Politics

British minister to meet President Tsai on Taiwan visit

Beijing, Nov 7 (EFE).- British Trade Minister Greg Hands will be on a two-day visit to Taiwan for the annual bilateral business talks with Taipei during which he will meet President Tsai Ing-wen.

The high-profile trip to commence on Monday comes even as China has warned Western governments against visiting the disputed island that Beijing claims as its territory.

CNA, the Official Taiwanese news agency, said Hands would co-host the 25th edition of United Kingdom.-Taiwan Trade Talks in Taipei and meet with President Tsai during his two-day stay on the island.

He will be the first UK government representative to travel to the island since the pandemic began.

The two sides conducted the annual talks, first held in 1991, virtually for the past two years due to the pandemic.

Hands will meet Taiwanese Vice Prime Minister Shen Jong-chin and other high-ranking government officials.

“I first visited Taiwan 31 years ago in 1991 and it’s been fantastic to see the growth of this dynamic, vibrant economy. I am thrilled to be the first Trade Minister here post-pandemic and to be celebrating the 25th anniversary of trade talks,” Hands said in a UK government statement.
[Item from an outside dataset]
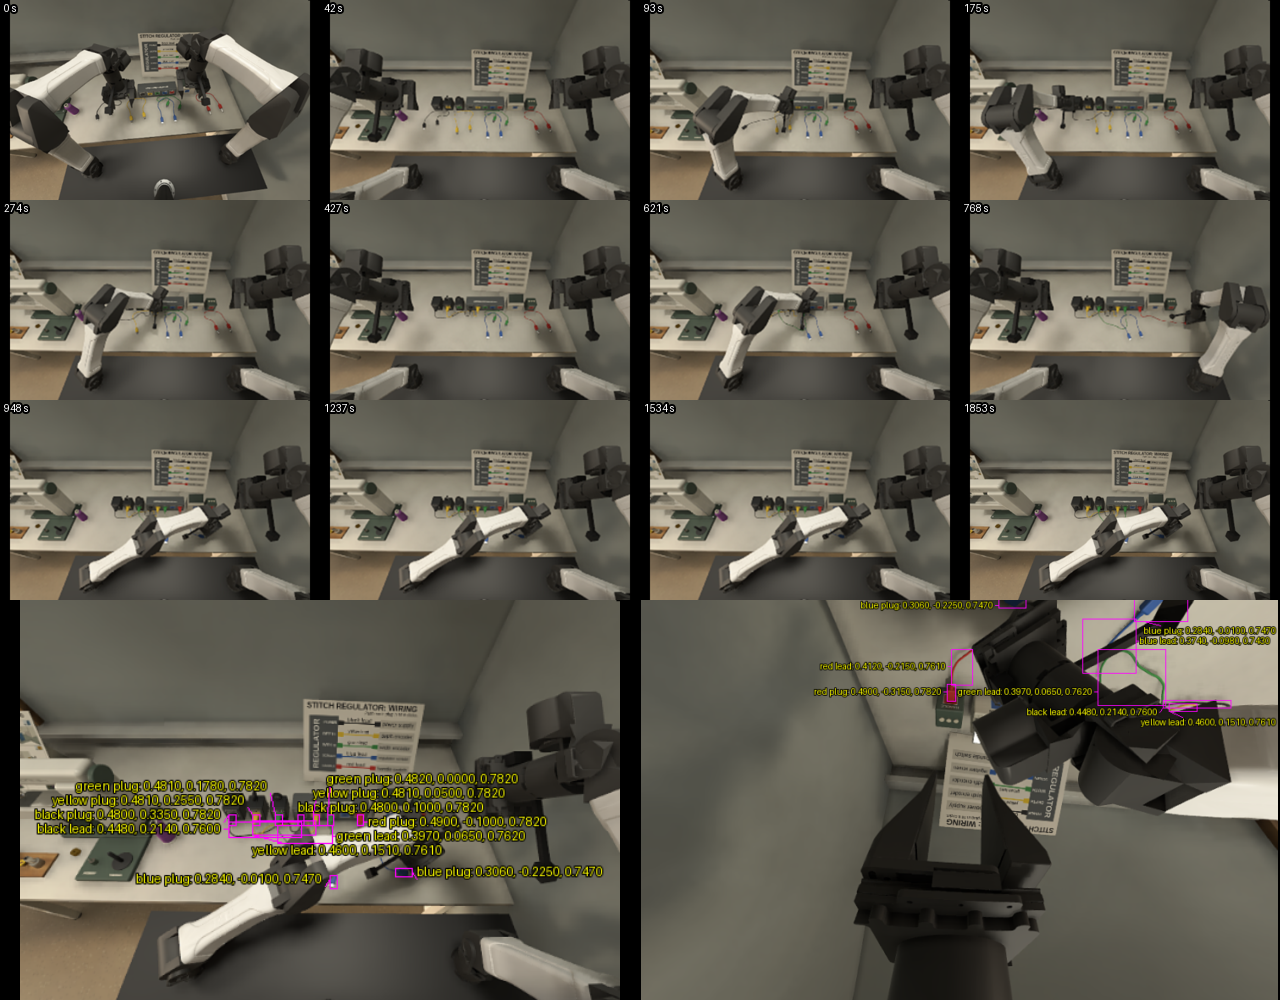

“Boosting trade with this vital partner is part of the UK’s post-Brexit tilt towards the Indo-Pacific, and closer collaboration will help us future-proof our economy in the decades to come,” he said.

The visit is the latest in a series of such trips by officials from Western governments since United States House Speaker Nancy Pelosi visited the island in August.

Since Pelosi’s controversial visit, delegations from France, Germany, Lithuania, and Japan have been to the island, ruffling many feathers in China.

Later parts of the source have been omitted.